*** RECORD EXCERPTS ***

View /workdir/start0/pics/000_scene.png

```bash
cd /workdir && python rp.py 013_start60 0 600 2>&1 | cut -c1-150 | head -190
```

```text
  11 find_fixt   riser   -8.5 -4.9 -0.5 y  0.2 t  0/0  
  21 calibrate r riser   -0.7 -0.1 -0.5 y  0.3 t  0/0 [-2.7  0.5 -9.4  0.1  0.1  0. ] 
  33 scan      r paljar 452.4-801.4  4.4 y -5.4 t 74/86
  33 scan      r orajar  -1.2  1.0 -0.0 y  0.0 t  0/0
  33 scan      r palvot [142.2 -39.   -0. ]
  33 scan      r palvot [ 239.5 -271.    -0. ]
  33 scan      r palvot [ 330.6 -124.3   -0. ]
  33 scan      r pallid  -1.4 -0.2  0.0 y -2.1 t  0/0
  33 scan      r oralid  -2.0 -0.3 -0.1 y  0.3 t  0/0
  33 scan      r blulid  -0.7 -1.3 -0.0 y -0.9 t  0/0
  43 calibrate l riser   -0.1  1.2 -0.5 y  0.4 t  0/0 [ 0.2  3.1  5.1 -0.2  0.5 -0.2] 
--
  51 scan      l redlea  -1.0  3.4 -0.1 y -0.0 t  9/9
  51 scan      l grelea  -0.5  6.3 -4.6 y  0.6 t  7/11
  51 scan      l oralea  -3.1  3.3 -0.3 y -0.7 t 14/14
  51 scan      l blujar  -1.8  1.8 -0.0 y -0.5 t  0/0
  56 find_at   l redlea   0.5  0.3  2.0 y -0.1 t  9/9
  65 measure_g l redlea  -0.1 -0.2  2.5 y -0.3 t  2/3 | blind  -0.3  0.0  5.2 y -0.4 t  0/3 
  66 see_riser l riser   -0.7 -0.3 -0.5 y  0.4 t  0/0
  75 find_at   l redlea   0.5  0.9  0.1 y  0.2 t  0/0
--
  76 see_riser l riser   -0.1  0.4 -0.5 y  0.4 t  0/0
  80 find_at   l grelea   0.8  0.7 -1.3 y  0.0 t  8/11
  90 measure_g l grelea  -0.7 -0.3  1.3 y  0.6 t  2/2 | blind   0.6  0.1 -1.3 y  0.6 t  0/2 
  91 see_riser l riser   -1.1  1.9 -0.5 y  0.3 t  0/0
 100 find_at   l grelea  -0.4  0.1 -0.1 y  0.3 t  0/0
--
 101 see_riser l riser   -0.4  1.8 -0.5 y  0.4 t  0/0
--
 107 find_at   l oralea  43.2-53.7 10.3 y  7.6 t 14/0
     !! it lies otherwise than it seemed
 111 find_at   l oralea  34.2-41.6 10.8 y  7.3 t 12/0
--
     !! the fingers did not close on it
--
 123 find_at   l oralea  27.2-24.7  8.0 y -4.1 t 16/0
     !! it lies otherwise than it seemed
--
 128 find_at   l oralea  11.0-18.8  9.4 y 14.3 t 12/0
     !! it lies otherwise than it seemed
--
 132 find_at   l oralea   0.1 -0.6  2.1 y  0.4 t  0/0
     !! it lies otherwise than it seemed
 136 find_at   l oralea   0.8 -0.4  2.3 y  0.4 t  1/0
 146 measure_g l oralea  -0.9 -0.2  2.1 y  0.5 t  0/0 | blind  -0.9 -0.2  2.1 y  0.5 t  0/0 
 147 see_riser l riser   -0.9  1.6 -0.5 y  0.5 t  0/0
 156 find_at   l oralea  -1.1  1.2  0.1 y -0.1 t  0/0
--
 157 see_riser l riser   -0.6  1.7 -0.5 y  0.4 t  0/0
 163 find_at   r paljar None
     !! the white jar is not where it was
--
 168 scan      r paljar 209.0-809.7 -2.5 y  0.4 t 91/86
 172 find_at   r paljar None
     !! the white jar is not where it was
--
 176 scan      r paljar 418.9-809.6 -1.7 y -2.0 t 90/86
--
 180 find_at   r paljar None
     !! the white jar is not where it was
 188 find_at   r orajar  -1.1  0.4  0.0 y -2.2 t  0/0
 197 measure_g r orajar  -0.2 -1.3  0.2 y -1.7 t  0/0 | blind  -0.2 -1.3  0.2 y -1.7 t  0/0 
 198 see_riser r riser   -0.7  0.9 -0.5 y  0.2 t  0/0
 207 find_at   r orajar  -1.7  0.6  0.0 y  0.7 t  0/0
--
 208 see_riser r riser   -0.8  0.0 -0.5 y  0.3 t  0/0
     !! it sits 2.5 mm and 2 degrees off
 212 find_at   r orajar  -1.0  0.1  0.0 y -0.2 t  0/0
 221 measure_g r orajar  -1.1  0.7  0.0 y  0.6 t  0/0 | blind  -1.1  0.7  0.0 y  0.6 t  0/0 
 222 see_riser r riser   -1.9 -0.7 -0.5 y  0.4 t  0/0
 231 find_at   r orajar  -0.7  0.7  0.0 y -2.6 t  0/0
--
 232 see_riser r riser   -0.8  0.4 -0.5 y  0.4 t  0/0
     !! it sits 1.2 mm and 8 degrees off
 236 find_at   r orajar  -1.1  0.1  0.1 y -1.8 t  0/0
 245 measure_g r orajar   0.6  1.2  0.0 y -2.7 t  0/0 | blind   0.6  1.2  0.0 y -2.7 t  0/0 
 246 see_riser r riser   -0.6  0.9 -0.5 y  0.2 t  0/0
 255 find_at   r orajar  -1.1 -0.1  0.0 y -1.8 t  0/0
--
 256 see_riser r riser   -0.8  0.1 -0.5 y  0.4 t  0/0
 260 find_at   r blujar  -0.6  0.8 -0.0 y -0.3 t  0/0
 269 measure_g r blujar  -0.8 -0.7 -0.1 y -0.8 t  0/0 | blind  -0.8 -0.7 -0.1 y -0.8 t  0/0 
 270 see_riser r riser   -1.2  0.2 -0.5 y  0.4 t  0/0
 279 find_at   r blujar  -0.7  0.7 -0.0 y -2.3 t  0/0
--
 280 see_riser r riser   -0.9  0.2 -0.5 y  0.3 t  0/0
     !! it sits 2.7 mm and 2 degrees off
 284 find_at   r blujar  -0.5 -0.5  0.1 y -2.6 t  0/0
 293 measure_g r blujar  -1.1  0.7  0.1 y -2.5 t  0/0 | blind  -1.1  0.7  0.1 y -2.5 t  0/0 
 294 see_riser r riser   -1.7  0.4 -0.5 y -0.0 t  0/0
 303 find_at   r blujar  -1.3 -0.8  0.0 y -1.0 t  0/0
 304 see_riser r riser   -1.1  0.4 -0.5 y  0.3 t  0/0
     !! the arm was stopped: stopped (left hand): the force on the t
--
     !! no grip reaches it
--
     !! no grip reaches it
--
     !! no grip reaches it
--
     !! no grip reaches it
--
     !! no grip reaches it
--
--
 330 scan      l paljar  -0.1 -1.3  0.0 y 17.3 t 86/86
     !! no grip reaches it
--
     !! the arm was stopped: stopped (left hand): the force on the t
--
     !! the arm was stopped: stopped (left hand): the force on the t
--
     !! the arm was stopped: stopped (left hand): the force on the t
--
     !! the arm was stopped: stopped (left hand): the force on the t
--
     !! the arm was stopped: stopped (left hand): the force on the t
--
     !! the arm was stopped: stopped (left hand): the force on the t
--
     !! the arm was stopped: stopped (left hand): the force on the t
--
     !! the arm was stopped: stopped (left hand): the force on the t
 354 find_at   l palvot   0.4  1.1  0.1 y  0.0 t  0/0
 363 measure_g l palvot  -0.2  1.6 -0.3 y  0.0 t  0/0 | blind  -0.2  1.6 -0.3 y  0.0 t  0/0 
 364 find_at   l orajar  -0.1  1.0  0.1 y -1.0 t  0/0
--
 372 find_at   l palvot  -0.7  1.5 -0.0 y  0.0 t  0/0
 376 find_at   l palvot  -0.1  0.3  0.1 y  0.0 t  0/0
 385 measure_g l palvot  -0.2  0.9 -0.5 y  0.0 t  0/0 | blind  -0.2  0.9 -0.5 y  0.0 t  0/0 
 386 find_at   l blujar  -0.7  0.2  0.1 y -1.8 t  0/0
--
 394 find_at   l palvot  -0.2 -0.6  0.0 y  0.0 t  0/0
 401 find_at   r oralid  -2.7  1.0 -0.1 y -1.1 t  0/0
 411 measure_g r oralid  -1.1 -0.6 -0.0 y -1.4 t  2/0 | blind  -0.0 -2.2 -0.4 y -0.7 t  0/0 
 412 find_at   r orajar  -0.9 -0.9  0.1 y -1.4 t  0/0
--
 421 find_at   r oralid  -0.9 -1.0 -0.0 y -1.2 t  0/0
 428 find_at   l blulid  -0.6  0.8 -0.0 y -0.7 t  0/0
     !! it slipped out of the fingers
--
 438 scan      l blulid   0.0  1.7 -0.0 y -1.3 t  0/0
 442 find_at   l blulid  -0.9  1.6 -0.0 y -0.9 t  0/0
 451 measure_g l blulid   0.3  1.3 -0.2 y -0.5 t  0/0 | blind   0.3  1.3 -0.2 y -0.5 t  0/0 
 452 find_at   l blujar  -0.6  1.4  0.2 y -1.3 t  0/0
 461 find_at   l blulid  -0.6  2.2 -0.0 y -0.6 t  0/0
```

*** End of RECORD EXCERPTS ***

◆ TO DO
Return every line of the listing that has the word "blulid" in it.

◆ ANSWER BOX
  33 scan      r blulid  -0.7 -1.3 -0.0 y -0.9 t  0/0
 428 find_at   l blulid  -0.6  0.8 -0.0 y -0.7 t  0/0
 438 scan      l blulid   0.0  1.7 -0.0 y -1.3 t  0/0
 442 find_at   l blulid  -0.9  1.6 -0.0 y -0.9 t  0/0
 451 measure_g l blulid   0.3  1.3 -0.2 y -0.5 t  0/0 | blind   0.3  1.3 -0.2 y -0.5 t  0/0 
 461 find_at   l blulid  -0.6  2.2 -0.0 y -0.6 t  0/0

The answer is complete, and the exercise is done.